Oh, I could go on endlessly. The Picnics have sultanas in them, the donuts taste like cake, the cheesecakes have a sponge base... I can't tell you enough how much I miss southern hemisphere food. I crave Cheezels, I crave Tiny Teddies and Tee Vee Snacks. I crave Sour Cream.

Friday, November 02, 2007

"Are you on your period or something?"


Ask anyone who knows me and they will tell you that I'm a pretty calm and laid-back person. Ask anyone who works with me and they will tell you that I'm a good-humoured and even-tempered person. So why was it tonight I found myself flying into the kind of rage that only seems to come out about once every two years? You know when you're so angry, frustrated and upset that you literally spit your words out but they don't make any sense? When the sane, rational side of you evaporates for a split second and with a moment's whoosh of adrenaline the lunatic monster pushes its way out of your throat, your eyeballs and it all just gets a bit Exorcist?

I am at the end of a bad week. Okay, my other half reminded me this evening that "every week" is a bad week for me, but this particular week you just couldn't make up. My team mate at work has been away all week so I have been thoroughly biserable. But that's alright because she is going through a very personal and devastating crisis, and due to this I haven't been able sleep properly or think straight all week. I love this girl, she is such a fantastic person and my heart is fucking breaking for her. So I have faced the ultimate test of grieving and welling up in between putting my work face on and soldiering on all week. With a deep hatred of Business As Usual.

In between this are emotional, staccato emails from one of my sisters. Now and again we do this- send silent, long distance pleas for help during our working week. It's like holding hands but not knowing what's going on at the other end.

Then at 3am this morning Social Services came to the door saying that my fiance's mother had set off the personal alarm she wears around her neck. So he rushed into her house thinking the worst, only to find her sleeping peacefully, with the alarm sitting untouched on the bedside table. She had probably set it off accidentally whilst getting ready for bed, no doubt in her usual 1am drunken state. As a result I slept through my alarm this morning and got into work late. My boss came over and asked if I was okay. I said I didn't know. Maybe. The day happened anyway, regardless of whether I was okay or not. But I got through it with the aid of some very sweet emails from the boy, promising me lots of attention when I got home.
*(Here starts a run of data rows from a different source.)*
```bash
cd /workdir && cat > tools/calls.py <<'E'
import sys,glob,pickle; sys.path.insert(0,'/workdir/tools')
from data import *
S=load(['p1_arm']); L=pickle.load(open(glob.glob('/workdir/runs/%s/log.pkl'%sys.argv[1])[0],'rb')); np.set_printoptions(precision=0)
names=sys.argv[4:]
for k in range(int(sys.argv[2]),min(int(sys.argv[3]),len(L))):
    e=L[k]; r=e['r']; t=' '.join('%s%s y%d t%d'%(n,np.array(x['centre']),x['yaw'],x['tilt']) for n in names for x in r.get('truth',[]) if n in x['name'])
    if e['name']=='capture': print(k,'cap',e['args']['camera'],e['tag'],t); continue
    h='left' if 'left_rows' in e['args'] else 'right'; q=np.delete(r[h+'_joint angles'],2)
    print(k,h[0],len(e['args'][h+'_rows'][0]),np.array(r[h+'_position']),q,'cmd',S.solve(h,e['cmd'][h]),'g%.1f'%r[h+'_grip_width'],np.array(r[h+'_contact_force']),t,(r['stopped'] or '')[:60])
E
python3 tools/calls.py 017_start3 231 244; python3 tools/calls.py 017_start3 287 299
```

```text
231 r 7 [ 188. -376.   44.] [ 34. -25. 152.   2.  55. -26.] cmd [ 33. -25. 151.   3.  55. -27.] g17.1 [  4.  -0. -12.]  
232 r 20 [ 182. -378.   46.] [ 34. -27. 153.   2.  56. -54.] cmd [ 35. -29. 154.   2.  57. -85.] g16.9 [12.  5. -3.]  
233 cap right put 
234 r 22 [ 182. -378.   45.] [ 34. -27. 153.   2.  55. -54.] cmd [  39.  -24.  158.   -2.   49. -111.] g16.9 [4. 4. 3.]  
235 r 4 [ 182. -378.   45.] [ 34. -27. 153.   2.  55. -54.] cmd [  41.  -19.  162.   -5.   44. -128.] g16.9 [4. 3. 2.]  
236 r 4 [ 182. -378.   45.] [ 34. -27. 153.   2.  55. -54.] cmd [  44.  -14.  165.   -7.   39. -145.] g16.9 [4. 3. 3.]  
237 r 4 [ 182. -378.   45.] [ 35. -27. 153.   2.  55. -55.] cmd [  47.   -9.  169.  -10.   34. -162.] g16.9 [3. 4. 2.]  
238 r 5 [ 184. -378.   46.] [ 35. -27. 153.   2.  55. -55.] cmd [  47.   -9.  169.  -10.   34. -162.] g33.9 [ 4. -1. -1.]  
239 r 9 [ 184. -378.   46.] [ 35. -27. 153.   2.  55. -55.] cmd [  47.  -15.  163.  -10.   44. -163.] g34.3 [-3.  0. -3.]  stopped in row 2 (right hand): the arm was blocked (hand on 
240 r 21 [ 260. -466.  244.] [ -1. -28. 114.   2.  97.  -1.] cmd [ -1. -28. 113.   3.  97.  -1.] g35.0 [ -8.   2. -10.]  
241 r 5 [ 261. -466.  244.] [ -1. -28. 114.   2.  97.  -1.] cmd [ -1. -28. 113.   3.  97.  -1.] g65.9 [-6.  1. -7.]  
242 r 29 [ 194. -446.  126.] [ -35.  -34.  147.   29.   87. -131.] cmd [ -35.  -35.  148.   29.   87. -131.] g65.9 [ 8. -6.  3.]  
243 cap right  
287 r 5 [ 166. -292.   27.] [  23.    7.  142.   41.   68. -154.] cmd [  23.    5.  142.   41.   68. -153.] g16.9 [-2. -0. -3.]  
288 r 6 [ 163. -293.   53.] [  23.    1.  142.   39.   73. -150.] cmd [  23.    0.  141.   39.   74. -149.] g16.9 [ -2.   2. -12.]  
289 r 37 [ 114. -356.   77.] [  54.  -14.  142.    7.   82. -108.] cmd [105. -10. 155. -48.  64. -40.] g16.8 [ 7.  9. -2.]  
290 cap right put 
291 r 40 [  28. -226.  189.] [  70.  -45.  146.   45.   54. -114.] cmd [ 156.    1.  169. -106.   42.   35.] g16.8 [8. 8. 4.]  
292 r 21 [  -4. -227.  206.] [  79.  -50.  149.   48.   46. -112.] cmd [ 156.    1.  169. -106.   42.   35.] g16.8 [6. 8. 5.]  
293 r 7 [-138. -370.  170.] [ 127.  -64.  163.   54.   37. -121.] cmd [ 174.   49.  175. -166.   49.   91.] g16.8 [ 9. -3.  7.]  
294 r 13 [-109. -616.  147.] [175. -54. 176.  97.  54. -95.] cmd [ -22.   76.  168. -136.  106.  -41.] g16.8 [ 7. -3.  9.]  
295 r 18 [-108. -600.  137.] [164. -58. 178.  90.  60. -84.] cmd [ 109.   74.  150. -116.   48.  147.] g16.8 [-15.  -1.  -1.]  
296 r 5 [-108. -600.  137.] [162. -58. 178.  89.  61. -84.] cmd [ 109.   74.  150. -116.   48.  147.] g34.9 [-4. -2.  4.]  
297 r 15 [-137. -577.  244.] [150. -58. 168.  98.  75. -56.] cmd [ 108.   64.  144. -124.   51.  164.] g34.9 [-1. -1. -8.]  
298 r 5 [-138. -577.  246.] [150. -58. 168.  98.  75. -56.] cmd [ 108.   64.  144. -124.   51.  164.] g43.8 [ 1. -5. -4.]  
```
I walked into my dark house tonight and remembered how nice it was last September to see my mum waiting for me at the door with a hug. Instead tonight I saw her postcard in the letterbox and felt an awful lump at the back of my throat. I cooked dinner as usual, even though I really didn't feel like it. And just as I was looking forward to all the attention I was promised from the boy, he said he was going to have his mate over. Then I flipped out.

He asked "are you on your period or something, you're acting like a bunny boiler" which made me even worse. Ask ANY WOMAN. So following some extremely heated words (us), deadly looks (me) and about 16 tissues (me again) I was sat down and basically told to stop whinging and get my shit together.
Okaaay. Well it wasn't that harsh but it wasn't far from it. Thanks for the love, babe.

But you know what? Fundamentally he is right. The bastard. Sure it's been an upsetting week, but obviously more so for someone other than me. Maybe I have had some deep seated issues stirred up from within my tightly packed, neatly folded and repressed self. Perhaps. Maybe I'm not so calm and laid back after all, I'm just too scared to act out whenever I feel like it, thus saving it all for those 2-yearly Krakatoa type eruptions. Probably. Anyway I promise this will be the last whiney, self indulgent blog I write. Hopefully. Emotions are a little bit high at the moment.